For the global consumption of 32,779kWh, the total expenditure reached EUR 7692.00. This unexpected small annual consumption comes from the precise managerial behaviour: a wider employment of irrigation water would not be convenient, because the increase of the electric energy cost wouldn’t be overcome by the benefits of the production increase.
Flow and hydrologic data
A number of hydrologic data were acquired. During 1981 and 1982, direct flow measurements were recorded monthly by the Department of Geology of Roma Tre University (Table 1)
In addition, direct measures of the flow rate were achieved through the use of an electromagnetic induction instrument. The outflow value through one of the two gates of the existing dam was also set.
At the National Hydrografic Italian Service, as well as at the Authority of the Tiber Basin, instead of direct flow rate data, monthly cumulated precipitations series were found, for the periods 1921-1950 and 1980-1999.
The mean precipitation value recorded in these periods was 855.1mm/year, with a standard deviation of 180.42mm.
The river flow rate is the sum of both the linear source and the run-off contribution which reaches zero in dry periods. As the remarkable drainage values quickly exhaust, the flow of the Vezza is characterised by a great irregularity, with sudden floods rapidly decreasing to the less varying values; the water stored in the reservoir of volcanic rocks feeds the river throughout the year so that, despite the modest flow, the Vezza bed is never dry, and water resource is continuously available. Based on the 1981-1999 data, it was verified that from May to September the Vezza flow is typically characterised by the linear source regime, fed by the underground waters.

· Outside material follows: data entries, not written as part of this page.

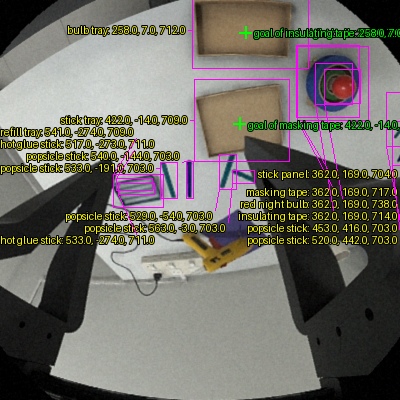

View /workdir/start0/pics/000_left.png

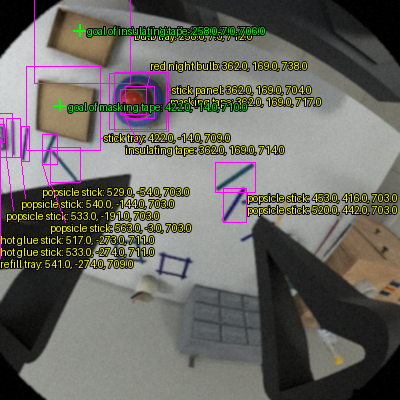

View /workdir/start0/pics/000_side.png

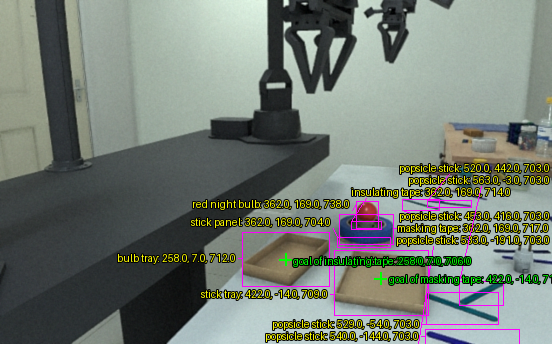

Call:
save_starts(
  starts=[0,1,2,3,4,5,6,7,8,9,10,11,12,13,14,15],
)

In order to better ascertain the hydroelectric potential of the stream, from July 2002 to November 2003 the Vezza flow was directly measured. Added to the hydrogeologic considerations and the statistic analysis of the rains, this direct study was aimed at a refined matching between such data and the Flow Duration Curve, namely the 1981-1982 one.
As a result of this synthetically reported study, in 50 years (1921-1950 and 1981-1999) it was observed that mean value of the precipitations in the zone – 855.1mm – were close to the ones registered in 1981 (843.2mm) and in the 1982 (842mm). In addition the flow measurements proved that the year 1981-1982 could be assumed as a representative year. Based on hydrological and ecological (Micro-habitat) considerations, a value of the minimum vital flow (QDMV) of 80l/sec  was estimated and the duration curve drawn in Figure 1 was obtained.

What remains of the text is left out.